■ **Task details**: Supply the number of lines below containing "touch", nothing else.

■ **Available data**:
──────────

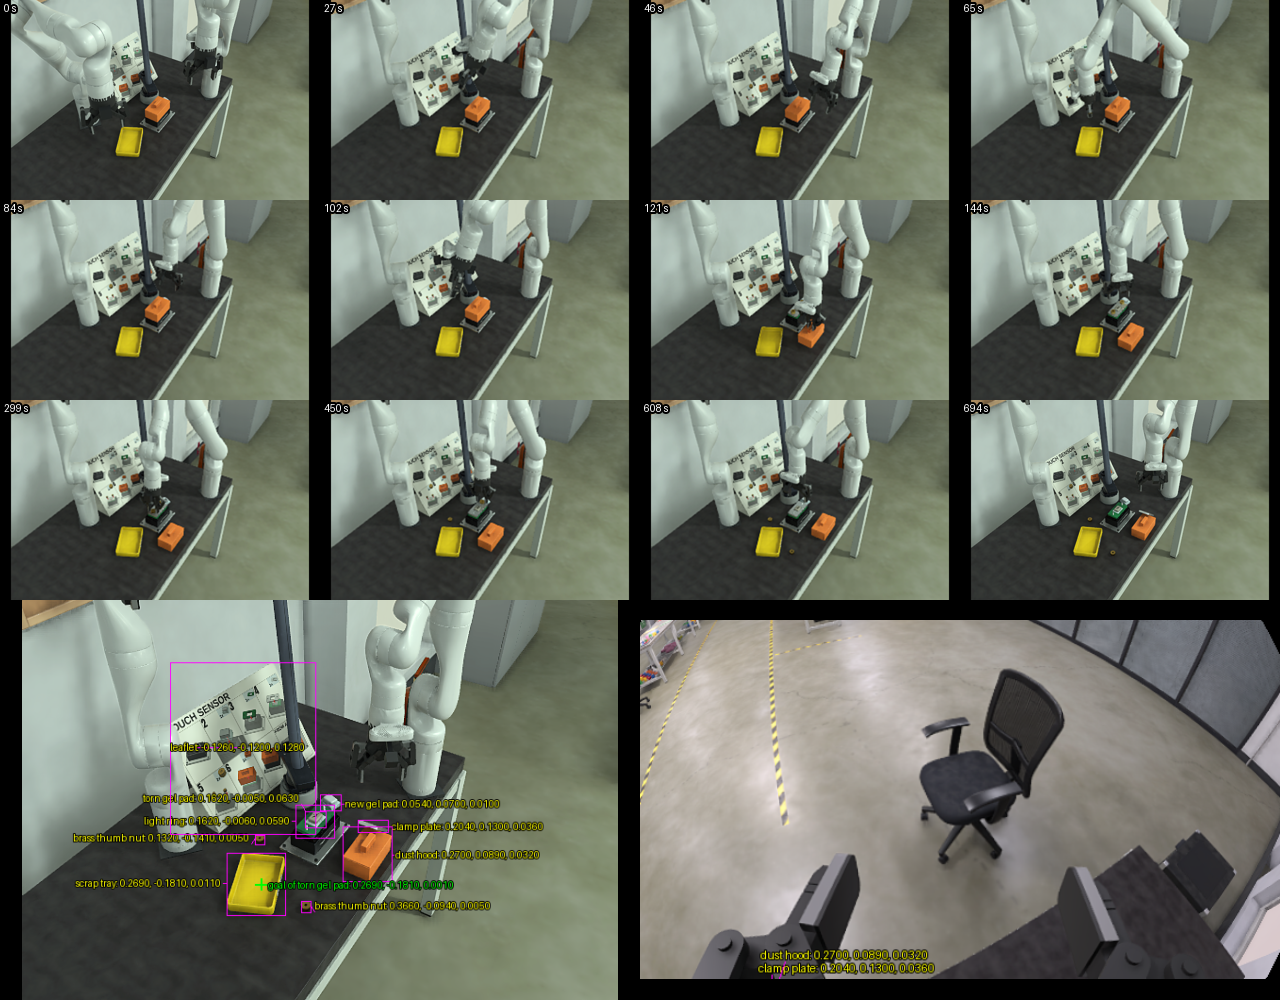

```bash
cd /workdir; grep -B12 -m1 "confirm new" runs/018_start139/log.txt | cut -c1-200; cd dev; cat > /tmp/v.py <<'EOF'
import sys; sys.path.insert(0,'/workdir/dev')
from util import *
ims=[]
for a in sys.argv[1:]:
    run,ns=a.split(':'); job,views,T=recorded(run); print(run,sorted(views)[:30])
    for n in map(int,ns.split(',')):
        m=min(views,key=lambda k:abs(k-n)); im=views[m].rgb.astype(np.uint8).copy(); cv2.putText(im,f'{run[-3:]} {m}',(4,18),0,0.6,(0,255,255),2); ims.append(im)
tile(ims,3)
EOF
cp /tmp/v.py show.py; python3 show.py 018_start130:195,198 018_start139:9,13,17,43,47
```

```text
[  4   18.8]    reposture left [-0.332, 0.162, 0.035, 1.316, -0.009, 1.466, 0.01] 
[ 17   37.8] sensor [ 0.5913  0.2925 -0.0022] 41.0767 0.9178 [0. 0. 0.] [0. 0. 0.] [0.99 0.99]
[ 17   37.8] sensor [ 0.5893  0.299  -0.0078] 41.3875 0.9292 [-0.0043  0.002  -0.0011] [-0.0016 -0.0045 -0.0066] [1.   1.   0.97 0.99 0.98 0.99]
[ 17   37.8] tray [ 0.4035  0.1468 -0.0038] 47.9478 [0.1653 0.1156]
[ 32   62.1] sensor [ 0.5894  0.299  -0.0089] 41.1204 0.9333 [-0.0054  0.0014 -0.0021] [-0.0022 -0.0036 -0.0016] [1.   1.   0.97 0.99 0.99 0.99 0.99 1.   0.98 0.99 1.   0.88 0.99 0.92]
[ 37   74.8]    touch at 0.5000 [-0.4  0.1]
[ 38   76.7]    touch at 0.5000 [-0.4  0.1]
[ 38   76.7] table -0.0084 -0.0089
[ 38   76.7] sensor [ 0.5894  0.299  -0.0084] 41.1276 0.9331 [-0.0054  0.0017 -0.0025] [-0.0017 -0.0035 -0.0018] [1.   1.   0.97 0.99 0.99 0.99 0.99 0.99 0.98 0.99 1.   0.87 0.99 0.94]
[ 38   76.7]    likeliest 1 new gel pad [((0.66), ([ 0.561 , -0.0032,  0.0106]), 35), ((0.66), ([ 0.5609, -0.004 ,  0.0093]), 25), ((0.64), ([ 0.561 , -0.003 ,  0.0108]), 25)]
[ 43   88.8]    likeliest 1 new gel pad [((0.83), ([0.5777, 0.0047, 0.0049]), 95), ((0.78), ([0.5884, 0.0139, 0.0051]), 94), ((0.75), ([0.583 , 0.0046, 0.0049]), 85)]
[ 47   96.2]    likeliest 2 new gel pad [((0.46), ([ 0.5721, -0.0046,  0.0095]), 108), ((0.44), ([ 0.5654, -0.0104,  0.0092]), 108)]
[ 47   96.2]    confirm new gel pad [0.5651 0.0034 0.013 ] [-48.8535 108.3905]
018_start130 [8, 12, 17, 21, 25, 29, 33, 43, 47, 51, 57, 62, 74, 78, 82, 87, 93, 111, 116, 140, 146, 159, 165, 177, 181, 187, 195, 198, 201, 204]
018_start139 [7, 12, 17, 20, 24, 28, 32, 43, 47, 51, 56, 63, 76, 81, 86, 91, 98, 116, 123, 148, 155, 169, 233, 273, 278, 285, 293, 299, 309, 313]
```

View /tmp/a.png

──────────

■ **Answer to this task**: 2